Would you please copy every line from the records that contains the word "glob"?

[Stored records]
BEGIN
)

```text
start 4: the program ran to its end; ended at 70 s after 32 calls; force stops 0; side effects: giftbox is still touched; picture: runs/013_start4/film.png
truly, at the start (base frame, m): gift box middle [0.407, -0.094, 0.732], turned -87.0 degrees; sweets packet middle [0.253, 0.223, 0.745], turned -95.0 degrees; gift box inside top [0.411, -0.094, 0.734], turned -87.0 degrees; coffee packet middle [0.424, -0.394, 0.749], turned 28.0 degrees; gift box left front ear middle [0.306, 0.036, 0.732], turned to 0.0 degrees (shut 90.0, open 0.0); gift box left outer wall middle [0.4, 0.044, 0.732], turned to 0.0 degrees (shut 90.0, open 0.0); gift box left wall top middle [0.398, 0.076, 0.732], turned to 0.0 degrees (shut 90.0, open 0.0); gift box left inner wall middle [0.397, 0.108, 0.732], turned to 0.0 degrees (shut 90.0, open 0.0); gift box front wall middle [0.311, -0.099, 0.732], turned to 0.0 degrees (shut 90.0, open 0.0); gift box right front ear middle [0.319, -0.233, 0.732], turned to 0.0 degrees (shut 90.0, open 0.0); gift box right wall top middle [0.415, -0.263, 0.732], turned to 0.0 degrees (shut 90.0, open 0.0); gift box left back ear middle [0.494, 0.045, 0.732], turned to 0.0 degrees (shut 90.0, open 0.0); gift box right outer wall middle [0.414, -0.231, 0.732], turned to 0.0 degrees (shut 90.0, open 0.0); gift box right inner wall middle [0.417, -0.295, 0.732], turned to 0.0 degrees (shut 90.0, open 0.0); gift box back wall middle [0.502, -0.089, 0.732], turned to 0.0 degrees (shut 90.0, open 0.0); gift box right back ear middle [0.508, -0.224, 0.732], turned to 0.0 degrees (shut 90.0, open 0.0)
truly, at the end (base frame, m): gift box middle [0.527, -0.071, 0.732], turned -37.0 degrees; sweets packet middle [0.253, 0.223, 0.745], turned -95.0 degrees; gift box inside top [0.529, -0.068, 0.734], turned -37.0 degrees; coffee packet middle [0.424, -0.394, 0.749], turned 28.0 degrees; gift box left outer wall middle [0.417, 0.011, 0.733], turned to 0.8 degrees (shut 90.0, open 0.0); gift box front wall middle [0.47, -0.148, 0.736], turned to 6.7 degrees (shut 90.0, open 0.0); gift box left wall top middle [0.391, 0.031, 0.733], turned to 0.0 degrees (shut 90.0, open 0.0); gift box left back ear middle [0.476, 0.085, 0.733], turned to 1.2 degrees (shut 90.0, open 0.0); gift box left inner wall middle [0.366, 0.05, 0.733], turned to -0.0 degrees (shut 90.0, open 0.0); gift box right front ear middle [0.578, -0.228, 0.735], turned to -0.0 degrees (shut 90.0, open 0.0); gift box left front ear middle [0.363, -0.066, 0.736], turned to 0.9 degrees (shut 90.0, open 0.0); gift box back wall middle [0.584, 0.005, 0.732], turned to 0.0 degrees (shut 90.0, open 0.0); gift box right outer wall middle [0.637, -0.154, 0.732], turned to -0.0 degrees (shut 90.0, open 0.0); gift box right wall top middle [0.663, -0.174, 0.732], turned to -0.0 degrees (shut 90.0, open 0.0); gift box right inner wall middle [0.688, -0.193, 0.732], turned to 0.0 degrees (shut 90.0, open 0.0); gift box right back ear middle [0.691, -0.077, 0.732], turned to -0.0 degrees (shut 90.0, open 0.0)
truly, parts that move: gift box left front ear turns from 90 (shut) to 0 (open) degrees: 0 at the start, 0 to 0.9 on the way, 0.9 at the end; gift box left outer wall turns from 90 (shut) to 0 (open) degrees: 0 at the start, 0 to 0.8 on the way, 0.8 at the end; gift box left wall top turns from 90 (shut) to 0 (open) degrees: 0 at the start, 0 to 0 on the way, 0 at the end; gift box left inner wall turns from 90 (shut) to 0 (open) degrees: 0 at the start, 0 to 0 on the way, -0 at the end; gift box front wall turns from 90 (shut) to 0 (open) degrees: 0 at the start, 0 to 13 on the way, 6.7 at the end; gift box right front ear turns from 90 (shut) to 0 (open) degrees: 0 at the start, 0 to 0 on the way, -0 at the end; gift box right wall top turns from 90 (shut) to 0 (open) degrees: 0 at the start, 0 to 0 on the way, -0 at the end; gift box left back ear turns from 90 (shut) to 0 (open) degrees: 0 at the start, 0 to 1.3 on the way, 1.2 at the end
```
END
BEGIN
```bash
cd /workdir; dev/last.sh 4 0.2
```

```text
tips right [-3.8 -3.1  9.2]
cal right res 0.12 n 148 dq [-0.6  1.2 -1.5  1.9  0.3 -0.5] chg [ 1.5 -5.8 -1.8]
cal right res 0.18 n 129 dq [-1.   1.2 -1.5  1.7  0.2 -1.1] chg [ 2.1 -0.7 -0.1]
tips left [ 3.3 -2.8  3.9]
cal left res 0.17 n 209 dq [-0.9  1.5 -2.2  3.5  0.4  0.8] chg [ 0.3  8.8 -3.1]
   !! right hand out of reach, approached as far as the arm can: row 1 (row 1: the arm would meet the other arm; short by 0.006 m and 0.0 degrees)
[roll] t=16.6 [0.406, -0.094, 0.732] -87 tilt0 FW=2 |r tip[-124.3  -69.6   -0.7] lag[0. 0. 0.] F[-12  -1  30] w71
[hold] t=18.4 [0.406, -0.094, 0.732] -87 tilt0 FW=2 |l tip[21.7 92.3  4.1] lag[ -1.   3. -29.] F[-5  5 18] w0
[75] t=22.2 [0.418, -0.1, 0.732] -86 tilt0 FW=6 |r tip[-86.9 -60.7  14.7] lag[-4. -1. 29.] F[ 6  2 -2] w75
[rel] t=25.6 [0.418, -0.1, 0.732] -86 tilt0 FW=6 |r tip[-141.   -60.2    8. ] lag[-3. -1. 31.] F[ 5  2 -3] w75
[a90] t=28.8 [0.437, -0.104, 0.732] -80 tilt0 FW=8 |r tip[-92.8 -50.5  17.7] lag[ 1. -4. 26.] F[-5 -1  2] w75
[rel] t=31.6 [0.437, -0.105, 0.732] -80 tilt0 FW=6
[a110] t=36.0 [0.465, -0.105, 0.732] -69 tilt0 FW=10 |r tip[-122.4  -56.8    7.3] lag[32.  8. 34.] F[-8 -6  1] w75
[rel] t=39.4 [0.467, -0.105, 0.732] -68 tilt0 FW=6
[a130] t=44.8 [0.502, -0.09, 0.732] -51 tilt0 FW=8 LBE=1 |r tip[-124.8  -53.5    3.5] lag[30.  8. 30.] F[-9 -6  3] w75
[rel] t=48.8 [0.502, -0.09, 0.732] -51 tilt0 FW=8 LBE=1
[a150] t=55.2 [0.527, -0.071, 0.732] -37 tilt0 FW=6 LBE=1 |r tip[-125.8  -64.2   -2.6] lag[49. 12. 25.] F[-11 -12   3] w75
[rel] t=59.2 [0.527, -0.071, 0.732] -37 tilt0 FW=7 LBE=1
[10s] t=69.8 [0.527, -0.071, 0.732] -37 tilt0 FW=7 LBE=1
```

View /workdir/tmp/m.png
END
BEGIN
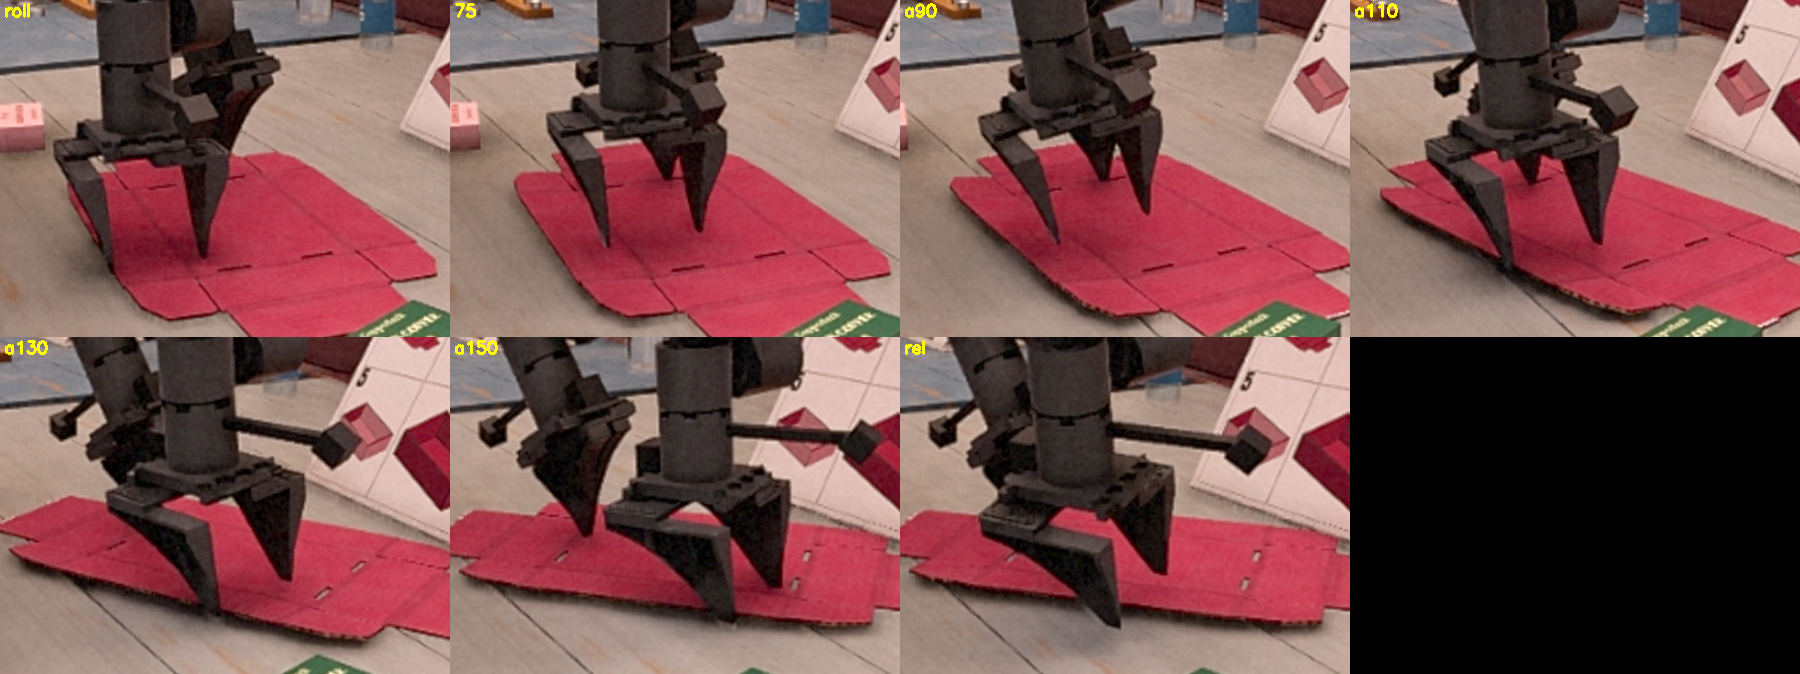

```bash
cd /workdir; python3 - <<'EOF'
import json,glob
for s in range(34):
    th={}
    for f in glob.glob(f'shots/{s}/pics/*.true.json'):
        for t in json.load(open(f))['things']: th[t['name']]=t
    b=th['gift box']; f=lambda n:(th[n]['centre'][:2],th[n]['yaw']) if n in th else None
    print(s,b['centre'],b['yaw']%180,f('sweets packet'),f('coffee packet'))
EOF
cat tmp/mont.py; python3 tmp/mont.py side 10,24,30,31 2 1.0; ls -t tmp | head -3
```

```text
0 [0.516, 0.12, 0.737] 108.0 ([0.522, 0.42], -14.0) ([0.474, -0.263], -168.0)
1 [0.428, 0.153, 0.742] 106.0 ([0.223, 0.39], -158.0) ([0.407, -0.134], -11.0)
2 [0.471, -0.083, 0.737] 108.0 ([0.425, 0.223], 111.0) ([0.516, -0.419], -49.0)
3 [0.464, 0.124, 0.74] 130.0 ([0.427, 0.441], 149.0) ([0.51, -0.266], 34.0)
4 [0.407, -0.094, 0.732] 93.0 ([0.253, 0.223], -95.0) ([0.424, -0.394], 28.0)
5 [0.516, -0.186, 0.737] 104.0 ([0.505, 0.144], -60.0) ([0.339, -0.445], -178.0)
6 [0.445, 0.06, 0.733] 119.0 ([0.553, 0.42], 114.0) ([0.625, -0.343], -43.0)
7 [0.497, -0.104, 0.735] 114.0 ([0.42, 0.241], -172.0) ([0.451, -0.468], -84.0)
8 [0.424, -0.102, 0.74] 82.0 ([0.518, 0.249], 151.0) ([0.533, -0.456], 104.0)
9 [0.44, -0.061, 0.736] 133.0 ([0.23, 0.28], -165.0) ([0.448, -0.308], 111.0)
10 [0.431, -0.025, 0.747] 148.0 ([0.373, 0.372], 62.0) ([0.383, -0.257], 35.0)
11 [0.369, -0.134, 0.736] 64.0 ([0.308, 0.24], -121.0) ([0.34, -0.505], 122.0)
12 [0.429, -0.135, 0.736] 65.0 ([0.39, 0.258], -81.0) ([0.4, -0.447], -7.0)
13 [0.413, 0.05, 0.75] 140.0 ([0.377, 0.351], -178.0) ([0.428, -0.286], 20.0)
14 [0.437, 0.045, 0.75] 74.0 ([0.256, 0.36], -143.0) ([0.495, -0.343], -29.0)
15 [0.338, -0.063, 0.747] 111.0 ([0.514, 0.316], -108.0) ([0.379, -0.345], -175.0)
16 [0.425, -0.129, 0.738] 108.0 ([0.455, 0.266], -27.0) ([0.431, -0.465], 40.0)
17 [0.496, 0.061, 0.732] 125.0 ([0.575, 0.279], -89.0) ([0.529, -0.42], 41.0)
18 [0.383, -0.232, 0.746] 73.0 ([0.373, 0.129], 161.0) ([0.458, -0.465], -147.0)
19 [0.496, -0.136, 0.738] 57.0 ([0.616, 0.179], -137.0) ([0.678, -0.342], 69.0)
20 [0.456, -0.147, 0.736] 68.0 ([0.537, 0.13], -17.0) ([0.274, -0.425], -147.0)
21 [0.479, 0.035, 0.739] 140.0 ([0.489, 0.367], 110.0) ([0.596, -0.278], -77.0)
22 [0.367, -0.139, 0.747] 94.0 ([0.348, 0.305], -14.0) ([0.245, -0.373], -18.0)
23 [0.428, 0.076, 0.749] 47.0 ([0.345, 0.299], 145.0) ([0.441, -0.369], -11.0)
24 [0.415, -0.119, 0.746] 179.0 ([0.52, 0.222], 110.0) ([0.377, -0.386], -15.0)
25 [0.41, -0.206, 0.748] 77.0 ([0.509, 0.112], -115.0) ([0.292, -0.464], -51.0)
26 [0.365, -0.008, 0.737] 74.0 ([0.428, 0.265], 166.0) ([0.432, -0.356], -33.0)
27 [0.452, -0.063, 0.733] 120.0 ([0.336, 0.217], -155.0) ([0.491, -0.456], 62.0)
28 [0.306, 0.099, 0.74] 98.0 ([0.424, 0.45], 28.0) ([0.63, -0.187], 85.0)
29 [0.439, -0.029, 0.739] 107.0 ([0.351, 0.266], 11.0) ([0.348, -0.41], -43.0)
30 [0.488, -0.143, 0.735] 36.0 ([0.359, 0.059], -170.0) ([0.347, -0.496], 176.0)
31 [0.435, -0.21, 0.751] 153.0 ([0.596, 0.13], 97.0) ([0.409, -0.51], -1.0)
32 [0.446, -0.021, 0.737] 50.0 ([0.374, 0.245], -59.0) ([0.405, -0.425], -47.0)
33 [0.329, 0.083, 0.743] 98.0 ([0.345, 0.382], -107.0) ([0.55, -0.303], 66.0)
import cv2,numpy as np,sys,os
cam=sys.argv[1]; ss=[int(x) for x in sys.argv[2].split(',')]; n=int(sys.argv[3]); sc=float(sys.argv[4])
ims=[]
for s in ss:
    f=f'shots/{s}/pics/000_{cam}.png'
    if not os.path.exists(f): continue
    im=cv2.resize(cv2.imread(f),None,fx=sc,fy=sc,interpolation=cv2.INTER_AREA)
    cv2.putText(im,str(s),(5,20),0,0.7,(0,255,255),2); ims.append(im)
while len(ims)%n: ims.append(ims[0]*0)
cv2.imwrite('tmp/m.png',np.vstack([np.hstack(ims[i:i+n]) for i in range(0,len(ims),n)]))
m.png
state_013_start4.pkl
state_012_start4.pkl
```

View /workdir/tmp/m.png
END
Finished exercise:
import json,glob
    for f in glob.glob(f'shots/{s}/pics/*.true.json'):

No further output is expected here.